In the Logan City Council area, there’s also an opportunity to build extra accommodation. Logan landlords are constructing one or two-bedroom auxiliary units to the rear of an existing dwelling for extra rental return. For these auxiliary units, the living area must be below 70 square metres with only one vehicular crossover to the site. This style of construction is specific to the Logan City Council area. Local government has approved the two properties being rented on separate tenancies – a scenario that isn’t allowed within Brisbane City Council borders.

There are a few other rules worth noting under the small development banner. In Brisbane, splitter blocks must initially have a 20-metre frontage, because the finished allotments will each require a 10-metre frontage to comply with the town plan.

There are options, however, to do something a bit smaller under special conditions. Six hundred square metre sites can be cut into two provided the right criteria are met, such as being within a certain distance of neighbourhood shopping nodes. These sorts of guidelines demonstrate the importance of having a well-informed town planner among your team.

So where can you find these sweet, sweet little projects?

For the splitter blocks on the south side of town, take a look around Camp Hill, Coorparoo, Holland Park, Mt Gravatt, Bulimba and Balmoral.

If heading north, the inner ring offers a band of suburbs from Indooroopilly to Kelvin Grove and as far out as the Kedron/Wavell area. If you’re happy to go further out from our city centre, try Geebung, Aspley, Boondall and Banyo. They’ll provide more affordable buy-in options for first time developers, although remember demand for property tends to ramp up the closer you get to the CBD. Therefore while it can pay to have a go in the outer suburbs, temper your profit expectations and price your end product accordingly.

If you’d like to try your hand at granny flats then Marsden, Shailer Park, Kingston and Logan Central are the best options.

When it comes to the all important question of cost, then for desirably-located properties with easy development potential you’ll be paying $1.1 million to $1.25 million in Camp Hill or Coorparoo, and around $1.2 million to $1.4 million in Bulimba. On the northern side of town the buy-in price can be somewhat cheaper – particularly if you head further out where it’s possibly to grab a site for $700,000 to $900,000. If you want to be closer to town however, it’s $1.1 million to $1.4 million for blue-chip spots such as Paddington or Bardon.

These facts are all well and good, but how hard is it to land a small development site at the moment? Well, it’s a little tough. There’s a lot of competition for splitter blocks at present and purchasers are accepting the slimmest of profit margins in order to get a foot on some suitable property. As an example, if you were to buy an 809 square metre property for $1.2 million the value of the 405 square metre allotments once the site is cleared and subdivided is probably $600,000 per allotment, plus you’ll also incur costs during the demolition and subdivision phase. In our reports, we often describe exactly how competitive demand is for splitter projects, with buyers paying premiums that have pushed prices into the very upper limits of the market value range. In these instances the developer is relying on an overall improvement in the local property market to increase the profitability of the venture. In other words, they’re land banking sites that aren’t viable projects now, in the hope they’ll be profitable later.

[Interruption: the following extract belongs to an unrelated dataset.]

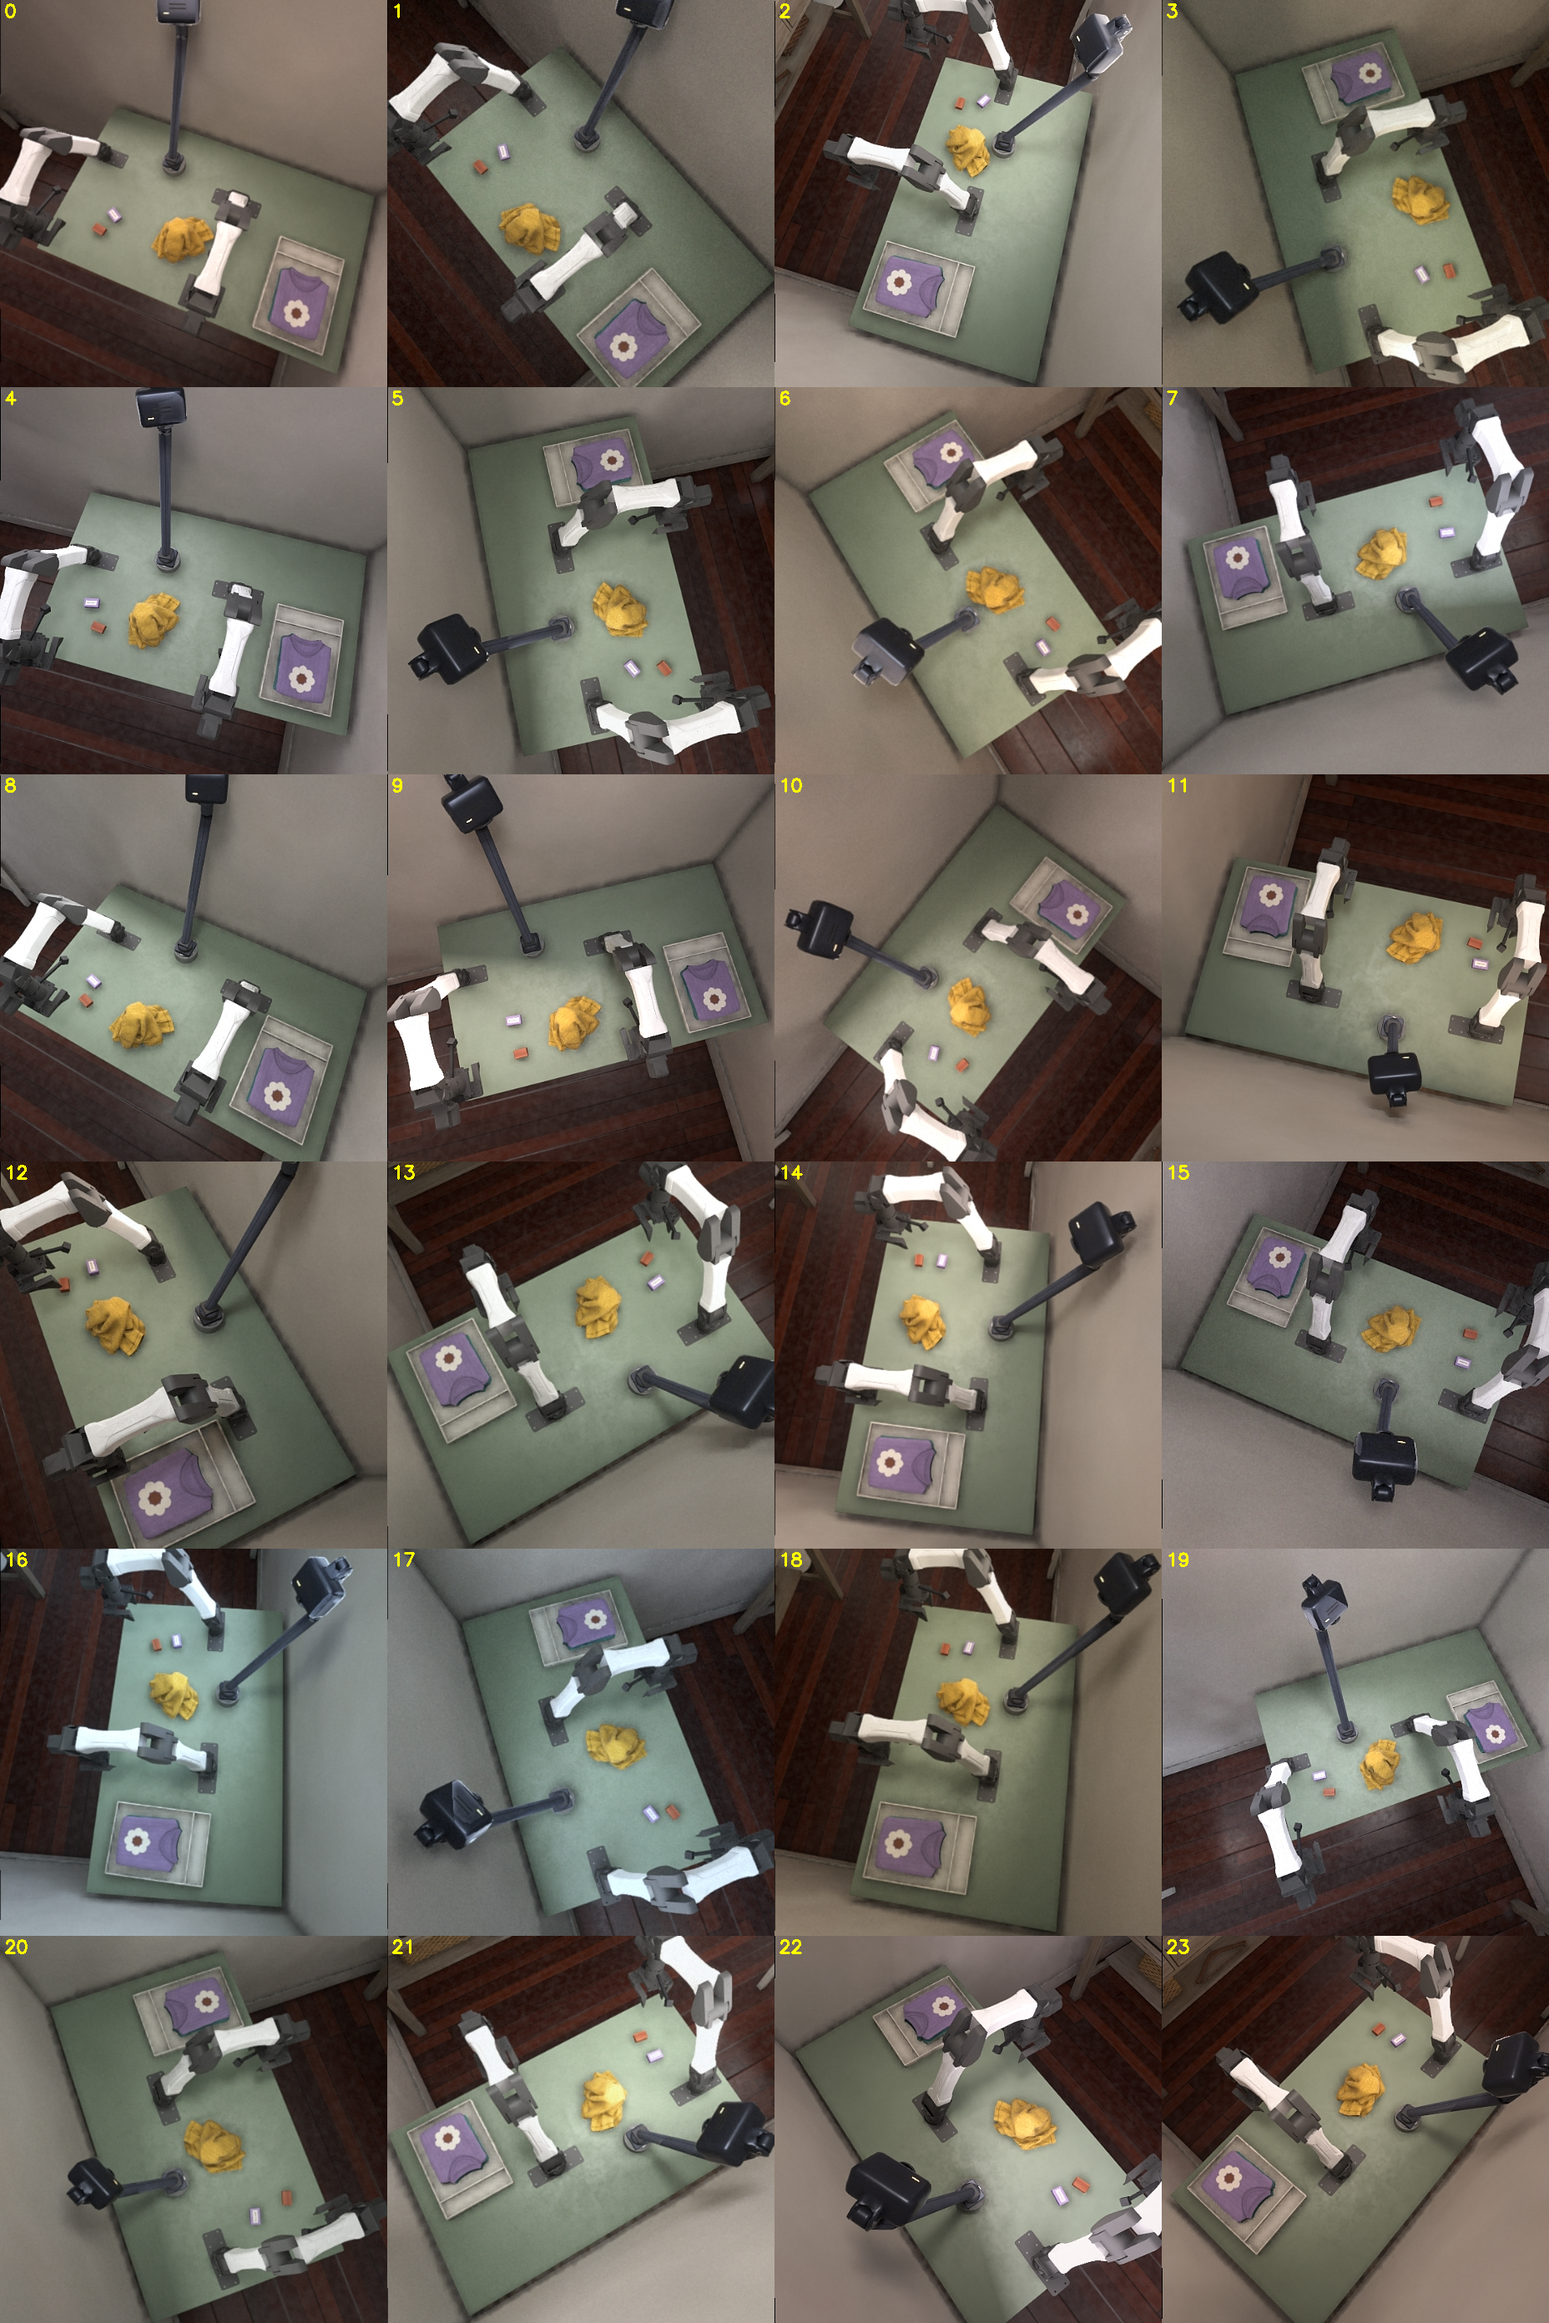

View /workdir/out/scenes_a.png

For this reason, sites that have a holding income offer the most attractive options. Having an income stream while waiting for the market to improve makes these properties worthwhile, but of course this means demand is even higher for these rentable deals, so be prepared to pay handsomely.

Not all small projects are winners of course. We’ve seen cases where developers attempt to do a four-townhouse development or small-scale unit development – but often these ventures don’t end well for the novices. It’s important to have experience under your belt and good industry knowledge, as well as access to tradesman and service providers that can get the job done in a reasonable timeframe and within budget.

Find out more information and to chat with a local Mortgage Broker in Brisbane.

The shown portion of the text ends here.